Tag Archives: student travel

Everything I Need to Know about Life, I Learned from the Overnight Megabus Trip from Washington D.C. to Boston

Megabus

Megabus

1. Happiness is a choice. You can either spend your 8 hours wallowing in self pity and regret, or spend your 8 hours thinking about coffee and the possibilities of the future.

2. Get work done and don’t procrastinate. Because you never know when you’ll be able to blog, wash your face or brush your teeth again.

3. Every moment can hold something special. The journey is not the destination, but it’s not nothing either, so take advantage of those miles in the middle of nowhere.

4. Don’t give up. Just after you’ve tried every possible sleep position, you just might stumble upon the one that will allow you to rest longer than thirty minutes.

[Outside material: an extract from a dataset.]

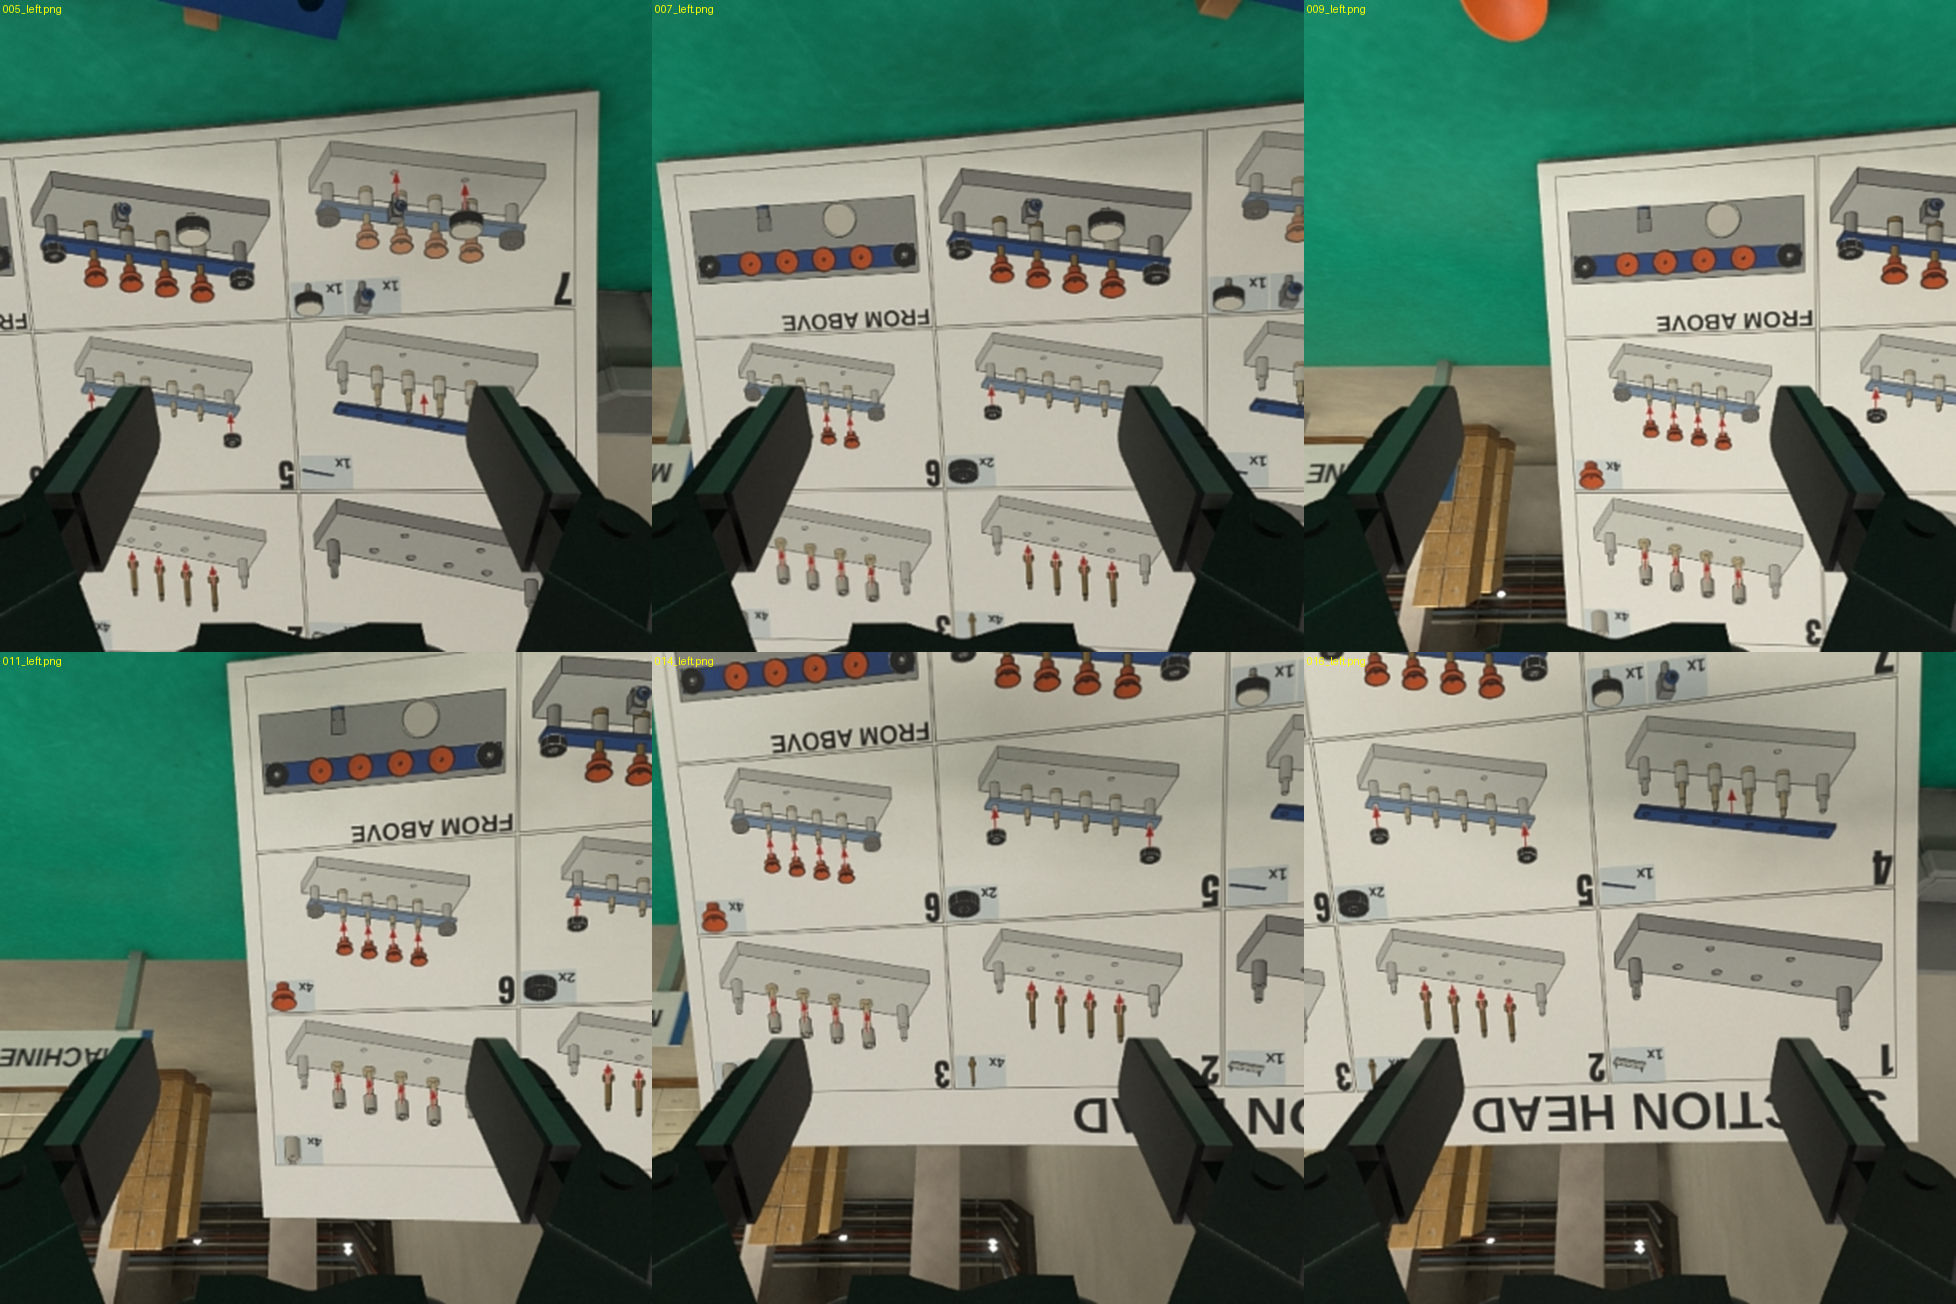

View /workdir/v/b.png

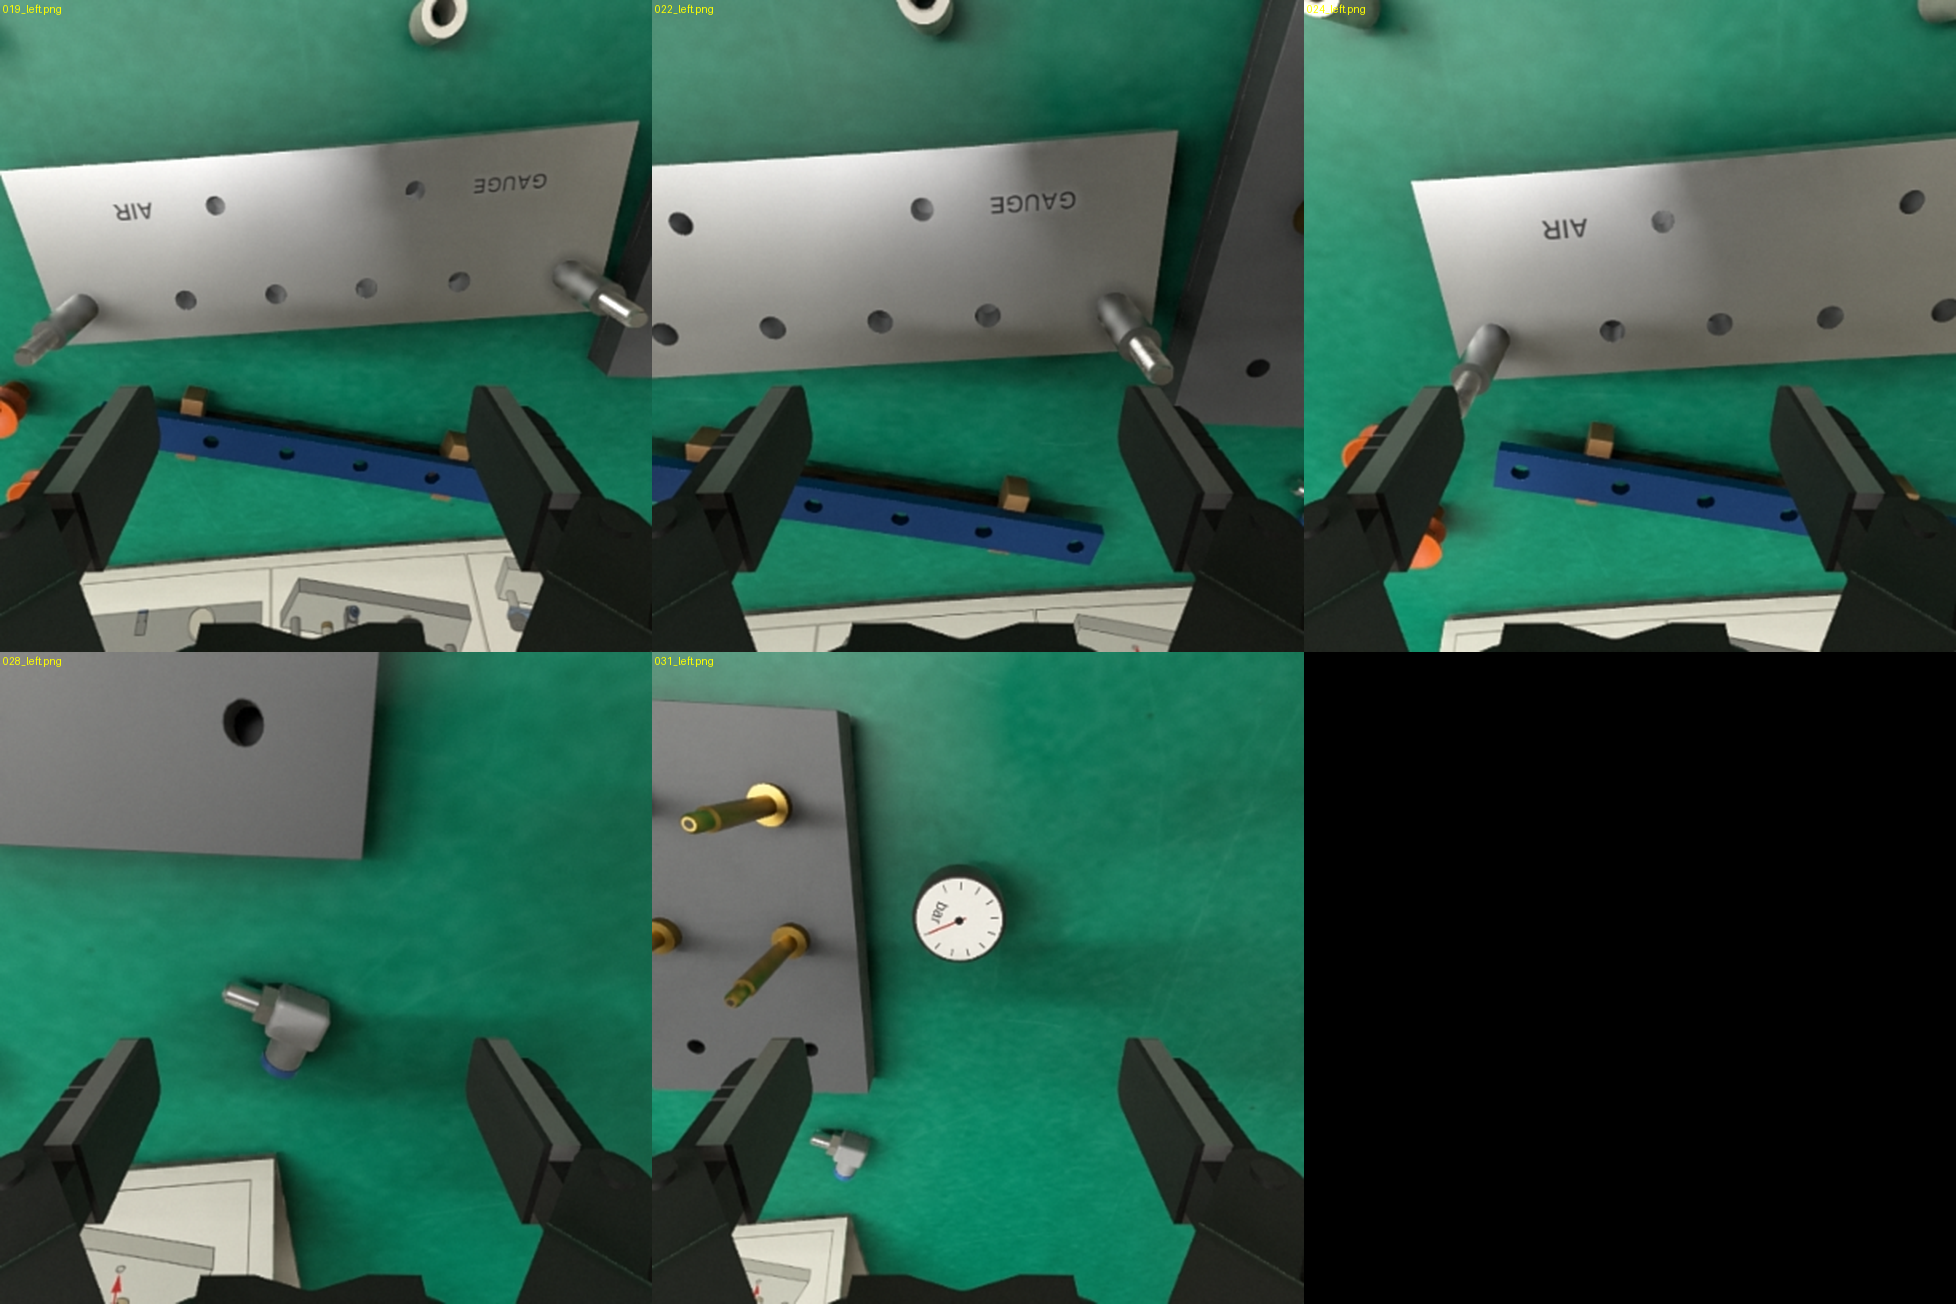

5. People make life incredible. Nothing beats seeing the smiling face of a friend in the wee hours of the morning in a city you love after 8 hours of purgatory.

6. Assume nothing. The person behind you may have terrible taste in music, but they might be going through a hard time in life and need the crappy music to get them through. You don’t know.

7. Baggage sucks. The less you have, the better. That goes for personal baggage as well as possessions.

8. Other people exist besides yourself. The bus was not made for you and your needs. There are other people with different life stories, different clothes, different allergies and literature tastes, and their way of life is just as valid as yours.

9. People are people everywhere. This one goes without explaining.

10. Smile. Your smile will open more doors and give you more free donuts than your fist.

11. Think. Preparing ahead of time and thinking about the repurcussions of your decisions can lead to better, more effective outcomes. For example, bringing a pillow would make sleeping easier and the next day less exhaustion-filled.

12. Think positive. Since you’re already thinking, you might as well make it positive. Stress causes your brain to ferment, and too often you spend it worrying about things you can’t control, like what you’re going to eat for breakfast at South Street Diner.

13. Call Mom when you get in. She really cares about you and wants to make sure your trip went safely.

14. Sleep more. You probably need more sleep than you’re getting and especially more sleep than you’ll ever get on the overnight bus.

15. Bring warm clothing.

16. Infinity is everywhere. It is in the lengthening hours of the bus trip, it’s in the distance between your legs and the back of the seat in front of you, and it’s in the distance between you and a golden time in your past that you can never return to.

17. Love others.

18. Beauty is everywhere. It’s in the way rain hits the windows, in the color of a German’s hair and in the rich brown of a cup of Dunkin’ Donuts coffee.

19. Care. Care about other people, about yourself, about the bus and the cities that you’re passing through. Care about the quality of work you produce and about the state of the nation and the world. Care even though it’s risky, even though it might hurt, even though it takes energy. Care.

20. Remember that life is heartbreakingly beautiful for reasons you will never quite understand, and that your great privilege and duty is to chase this beauty for as far as you can go, until your Megabus reaches its final destination and not a second sooner.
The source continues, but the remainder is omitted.